DOS SANTOS HANGS ON
Angola’s new president Joao Lourenço has little chance of imposing his own stamp on the MPLA, with his predecessor still heading the party and Isabel dos Santos holding the national purse strings
In a carefully stage-managed process, Angola’s ruling Movement for the Popular Liberation of Angola (MPLA) has passed the presidential baton from José Eduardo dos Santos to former army general Joao Lourenço in an election marked by low turnout in even its Luanda stronghold.
After early provisional results showed strong gains by two of the main opposition parties, the Nacional Elections Centre (CNE) stopped providing regular updates and the website of the Casa-ce coalition crashed under heavy traffic, never to recover.
By the time CNE announced the final results last Friday, even die-hard ruling party supporters found it hard to muster much more than just a sigh of relief and the odd loud self-congratulatory car convoy. The results were announced under heavy security and in empty streets.
No-one expected the MPLA not to win, but the margins — 150 parliamentary seats for MPLA, 51 seats to Unita, 16 seats for Casa-ce, two for the PRSA and one to the FNLA — raised more than a few eyebrows.
Reports from Luanda during voting said queues were short while those from opposition strongholds like Huambo said voting took several hours because of long queues. Opposition claims of rigging were dismissed by the CNE and the constitutional court, whose functionaries and judges are handpicked by the ruling party.
As a result, Angola will have its first new president since 1979, with Lourenço automatically assuming the position under constitutional changes — pushed through parliament in 2010 under Dos Santos — that eliminated the direct election of the Angolan president by voters.

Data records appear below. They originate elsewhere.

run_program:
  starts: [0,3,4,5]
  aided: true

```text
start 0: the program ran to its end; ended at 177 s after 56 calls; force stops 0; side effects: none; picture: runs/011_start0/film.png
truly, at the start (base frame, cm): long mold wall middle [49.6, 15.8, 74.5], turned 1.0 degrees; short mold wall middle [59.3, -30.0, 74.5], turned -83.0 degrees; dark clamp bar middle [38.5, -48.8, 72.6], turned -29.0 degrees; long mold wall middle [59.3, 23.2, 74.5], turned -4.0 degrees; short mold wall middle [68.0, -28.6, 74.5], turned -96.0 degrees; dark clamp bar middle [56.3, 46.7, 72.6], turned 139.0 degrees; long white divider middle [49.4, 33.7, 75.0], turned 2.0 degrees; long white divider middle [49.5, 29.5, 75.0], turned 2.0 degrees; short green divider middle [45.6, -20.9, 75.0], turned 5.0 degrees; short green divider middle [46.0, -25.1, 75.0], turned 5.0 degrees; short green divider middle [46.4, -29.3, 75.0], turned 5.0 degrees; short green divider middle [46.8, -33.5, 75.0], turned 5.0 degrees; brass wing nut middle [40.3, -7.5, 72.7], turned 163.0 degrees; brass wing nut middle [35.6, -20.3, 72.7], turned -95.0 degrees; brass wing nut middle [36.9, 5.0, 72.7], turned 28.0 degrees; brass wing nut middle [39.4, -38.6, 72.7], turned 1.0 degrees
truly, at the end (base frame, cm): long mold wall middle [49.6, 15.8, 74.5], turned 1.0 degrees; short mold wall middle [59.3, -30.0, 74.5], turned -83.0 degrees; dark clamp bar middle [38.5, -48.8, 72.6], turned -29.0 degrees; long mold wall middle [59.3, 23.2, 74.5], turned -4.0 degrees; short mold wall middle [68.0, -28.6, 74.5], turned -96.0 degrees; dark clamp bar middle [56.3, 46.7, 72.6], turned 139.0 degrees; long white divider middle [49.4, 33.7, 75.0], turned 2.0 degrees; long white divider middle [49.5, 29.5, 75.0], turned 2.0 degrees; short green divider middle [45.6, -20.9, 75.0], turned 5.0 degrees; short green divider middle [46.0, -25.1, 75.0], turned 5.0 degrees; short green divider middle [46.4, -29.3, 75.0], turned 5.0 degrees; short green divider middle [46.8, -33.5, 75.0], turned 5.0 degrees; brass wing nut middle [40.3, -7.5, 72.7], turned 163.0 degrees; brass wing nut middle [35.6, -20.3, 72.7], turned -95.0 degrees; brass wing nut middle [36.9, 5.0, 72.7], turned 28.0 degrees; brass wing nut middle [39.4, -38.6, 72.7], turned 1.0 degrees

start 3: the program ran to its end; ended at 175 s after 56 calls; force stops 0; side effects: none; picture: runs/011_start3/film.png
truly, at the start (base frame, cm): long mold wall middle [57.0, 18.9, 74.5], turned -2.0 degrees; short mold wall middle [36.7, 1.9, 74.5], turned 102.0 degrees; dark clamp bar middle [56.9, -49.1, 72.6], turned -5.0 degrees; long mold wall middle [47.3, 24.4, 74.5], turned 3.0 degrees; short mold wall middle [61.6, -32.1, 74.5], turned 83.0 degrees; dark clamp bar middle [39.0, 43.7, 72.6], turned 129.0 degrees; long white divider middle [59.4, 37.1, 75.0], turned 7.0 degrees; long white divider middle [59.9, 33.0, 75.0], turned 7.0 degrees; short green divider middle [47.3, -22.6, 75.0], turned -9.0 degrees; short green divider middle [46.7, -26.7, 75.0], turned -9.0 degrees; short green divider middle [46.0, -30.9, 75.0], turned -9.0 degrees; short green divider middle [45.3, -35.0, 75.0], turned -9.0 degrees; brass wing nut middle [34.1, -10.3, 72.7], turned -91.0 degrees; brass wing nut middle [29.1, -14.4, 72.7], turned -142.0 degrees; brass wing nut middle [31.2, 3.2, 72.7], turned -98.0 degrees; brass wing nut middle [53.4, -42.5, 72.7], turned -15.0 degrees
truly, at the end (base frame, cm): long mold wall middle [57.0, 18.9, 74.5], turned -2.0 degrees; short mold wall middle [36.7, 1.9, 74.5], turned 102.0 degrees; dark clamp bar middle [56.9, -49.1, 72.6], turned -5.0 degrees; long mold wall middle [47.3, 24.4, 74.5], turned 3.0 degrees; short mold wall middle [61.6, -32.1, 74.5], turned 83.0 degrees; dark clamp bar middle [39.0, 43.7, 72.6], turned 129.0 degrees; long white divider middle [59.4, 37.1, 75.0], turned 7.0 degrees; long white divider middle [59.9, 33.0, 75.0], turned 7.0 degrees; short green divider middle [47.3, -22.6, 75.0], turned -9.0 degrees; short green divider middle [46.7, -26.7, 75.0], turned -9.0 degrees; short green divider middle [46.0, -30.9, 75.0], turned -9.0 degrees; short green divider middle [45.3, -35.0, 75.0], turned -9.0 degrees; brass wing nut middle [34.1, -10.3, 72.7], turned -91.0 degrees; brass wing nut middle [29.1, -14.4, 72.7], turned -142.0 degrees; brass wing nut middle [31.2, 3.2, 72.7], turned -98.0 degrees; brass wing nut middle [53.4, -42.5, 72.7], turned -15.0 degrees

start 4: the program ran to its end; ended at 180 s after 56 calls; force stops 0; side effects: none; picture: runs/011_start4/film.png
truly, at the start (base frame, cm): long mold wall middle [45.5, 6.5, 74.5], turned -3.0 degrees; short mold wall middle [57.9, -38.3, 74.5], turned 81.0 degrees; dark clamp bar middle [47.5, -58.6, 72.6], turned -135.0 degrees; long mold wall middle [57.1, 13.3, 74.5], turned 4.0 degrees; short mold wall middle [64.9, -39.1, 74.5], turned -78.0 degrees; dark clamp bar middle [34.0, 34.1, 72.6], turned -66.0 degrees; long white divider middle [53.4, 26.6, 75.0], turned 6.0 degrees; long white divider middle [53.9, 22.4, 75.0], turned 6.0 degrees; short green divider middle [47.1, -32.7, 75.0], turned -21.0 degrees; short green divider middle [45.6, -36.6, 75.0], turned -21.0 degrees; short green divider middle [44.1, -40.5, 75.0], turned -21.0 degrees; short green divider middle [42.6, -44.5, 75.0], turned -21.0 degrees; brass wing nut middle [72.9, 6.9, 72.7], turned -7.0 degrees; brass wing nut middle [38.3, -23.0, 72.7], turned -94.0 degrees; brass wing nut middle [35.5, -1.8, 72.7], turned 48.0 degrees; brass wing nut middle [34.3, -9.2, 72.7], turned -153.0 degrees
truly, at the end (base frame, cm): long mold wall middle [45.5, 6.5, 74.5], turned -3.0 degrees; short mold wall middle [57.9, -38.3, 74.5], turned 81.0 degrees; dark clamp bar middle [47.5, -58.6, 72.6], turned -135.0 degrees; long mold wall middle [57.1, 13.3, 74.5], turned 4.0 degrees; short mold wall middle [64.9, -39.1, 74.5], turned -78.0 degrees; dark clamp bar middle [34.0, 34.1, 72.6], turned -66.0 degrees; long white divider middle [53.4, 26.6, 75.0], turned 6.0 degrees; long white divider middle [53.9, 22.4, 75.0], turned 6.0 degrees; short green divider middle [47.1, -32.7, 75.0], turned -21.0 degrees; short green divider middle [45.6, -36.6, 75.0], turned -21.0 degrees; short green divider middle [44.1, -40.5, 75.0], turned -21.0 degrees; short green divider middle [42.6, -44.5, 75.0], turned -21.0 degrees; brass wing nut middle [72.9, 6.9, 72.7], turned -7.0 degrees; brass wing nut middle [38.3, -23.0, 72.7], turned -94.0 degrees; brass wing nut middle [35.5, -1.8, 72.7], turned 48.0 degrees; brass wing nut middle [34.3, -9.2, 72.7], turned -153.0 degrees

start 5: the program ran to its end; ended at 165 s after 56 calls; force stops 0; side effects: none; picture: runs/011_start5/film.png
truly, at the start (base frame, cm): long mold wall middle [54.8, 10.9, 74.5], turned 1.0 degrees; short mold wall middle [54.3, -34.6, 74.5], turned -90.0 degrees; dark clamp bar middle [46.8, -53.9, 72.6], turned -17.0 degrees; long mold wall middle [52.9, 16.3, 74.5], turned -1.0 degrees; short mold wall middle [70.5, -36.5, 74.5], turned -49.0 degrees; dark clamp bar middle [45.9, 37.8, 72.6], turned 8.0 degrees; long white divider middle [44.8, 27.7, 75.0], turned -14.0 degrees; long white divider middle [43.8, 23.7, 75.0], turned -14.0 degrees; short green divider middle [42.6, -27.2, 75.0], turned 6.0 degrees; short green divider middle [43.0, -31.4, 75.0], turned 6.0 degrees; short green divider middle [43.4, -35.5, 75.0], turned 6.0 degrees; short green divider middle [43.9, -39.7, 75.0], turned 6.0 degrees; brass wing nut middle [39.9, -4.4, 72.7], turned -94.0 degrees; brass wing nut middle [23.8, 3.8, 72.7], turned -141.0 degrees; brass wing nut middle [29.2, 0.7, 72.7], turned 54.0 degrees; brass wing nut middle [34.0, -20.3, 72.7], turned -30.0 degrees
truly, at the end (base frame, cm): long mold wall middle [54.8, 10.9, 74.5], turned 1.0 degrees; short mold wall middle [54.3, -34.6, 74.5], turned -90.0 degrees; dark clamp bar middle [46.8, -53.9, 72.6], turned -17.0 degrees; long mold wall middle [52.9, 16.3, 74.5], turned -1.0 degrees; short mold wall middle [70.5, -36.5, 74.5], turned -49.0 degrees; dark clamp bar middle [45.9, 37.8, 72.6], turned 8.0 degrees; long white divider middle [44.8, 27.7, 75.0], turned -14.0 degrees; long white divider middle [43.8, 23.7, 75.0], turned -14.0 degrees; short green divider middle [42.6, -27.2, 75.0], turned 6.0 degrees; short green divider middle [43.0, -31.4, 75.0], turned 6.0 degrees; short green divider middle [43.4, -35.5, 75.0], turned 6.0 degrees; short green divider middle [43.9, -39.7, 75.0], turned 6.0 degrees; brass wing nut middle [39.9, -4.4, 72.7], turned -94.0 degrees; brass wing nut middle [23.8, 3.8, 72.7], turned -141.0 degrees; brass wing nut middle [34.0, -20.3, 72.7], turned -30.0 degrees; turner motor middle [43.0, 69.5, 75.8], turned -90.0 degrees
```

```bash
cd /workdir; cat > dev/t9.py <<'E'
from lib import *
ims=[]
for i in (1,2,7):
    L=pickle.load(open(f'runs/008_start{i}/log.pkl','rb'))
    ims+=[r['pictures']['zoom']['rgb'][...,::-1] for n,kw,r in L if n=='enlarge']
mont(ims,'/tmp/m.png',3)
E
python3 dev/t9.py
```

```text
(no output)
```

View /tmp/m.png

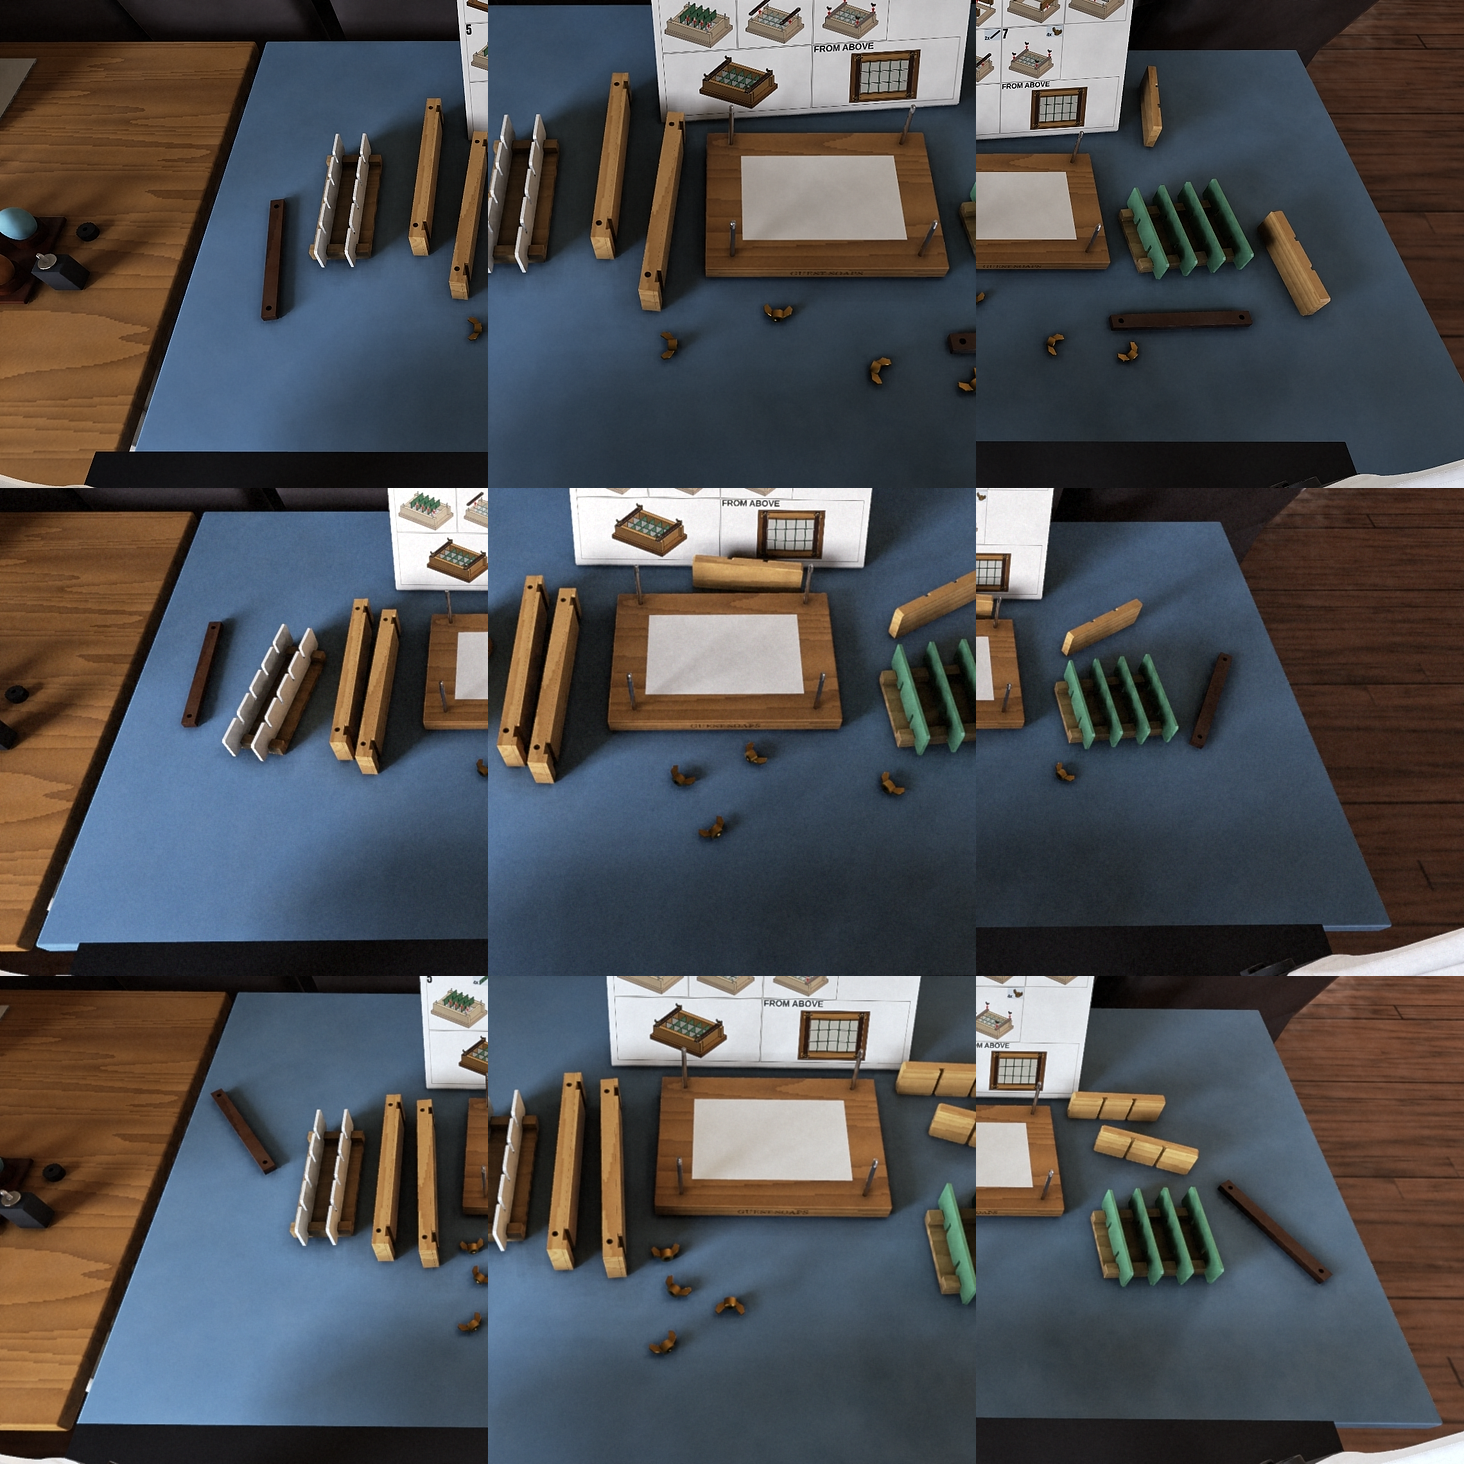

The former defence minister’s rise marked a subtle shift of power within the MPLA, from its political to its military wing. It was, however, a negotiated exit from the stage, but not from power, for the Dos Santos clan, who control all the economy’s commanding heights.
Lourenço was not Dos Santos’s first choice as successor. He favoured Manuel Vicente, former CEO of national oil company Sonangol and MPLA vice-president, or his own billionaire daughter Isabel, who replaced Vicente as Sonangol CEO in 2015.
Dos Santos, 75 years old and in failing health, will remain on as party president and in near-total power: under a series of presidential decrees issued two months ago, he froze any new top appointments to any of the military, security and intelligence services until 2025.
The 63-year-old Lourenço, a struggle stalwart and former Soviet-trained artillery general who was elected as MPLA secretary-general in 1998, was something of a surprise choice, having fallen out of favour in 2001 when he openly expressed ambitions to succeed Dos Santos and was forced out of office shortly afterwards.
Following rebel leader Jonas Savimbi’s death in a hail of bullets in 2002 and the resurgence of the post-war Angolan economy, Lourenço served as one of two vicepresidents in the national assembly from 2003 to 2014. He was appointed defence minister in late 2014. As a native of the central port town of Lobito, and later governor of the remote Mexico province (both strongholds of Unita), Lourenço does not have a real political constituency of his own.
And it was not until 2014, as far as could be established, that he became a member of the so-called Casa Militar, the permanent para-military adjunct to the office of the president that serves as a type of super-cabinet in allocating national funds. Its members are hand-picked by Dos Santos.
During the campaign he promised to diversify the economy away from its oil dependency, tackle corruption and restart an economy that has contracted by 3.6% over the past year.
Lourenço’s most pressing priority will be to solve the acute foreign-exchange liquidity crisis. Most foreign banks were unwilling to lend more US dollars to Luanda because most of its oil income is pledged to China in an oil-for-infrastructure deal, said Alex Vines of Chatham House.
With Isabel dos Santos (44) holding the national purse strings as Sonangol CEO, and Lourenço surrounded by securocrats he cannot dismiss or otherwise remove (and with a parliament packed by his predecessor’s loyalists), his options for imposing his own stamp on the MPLA appear limited.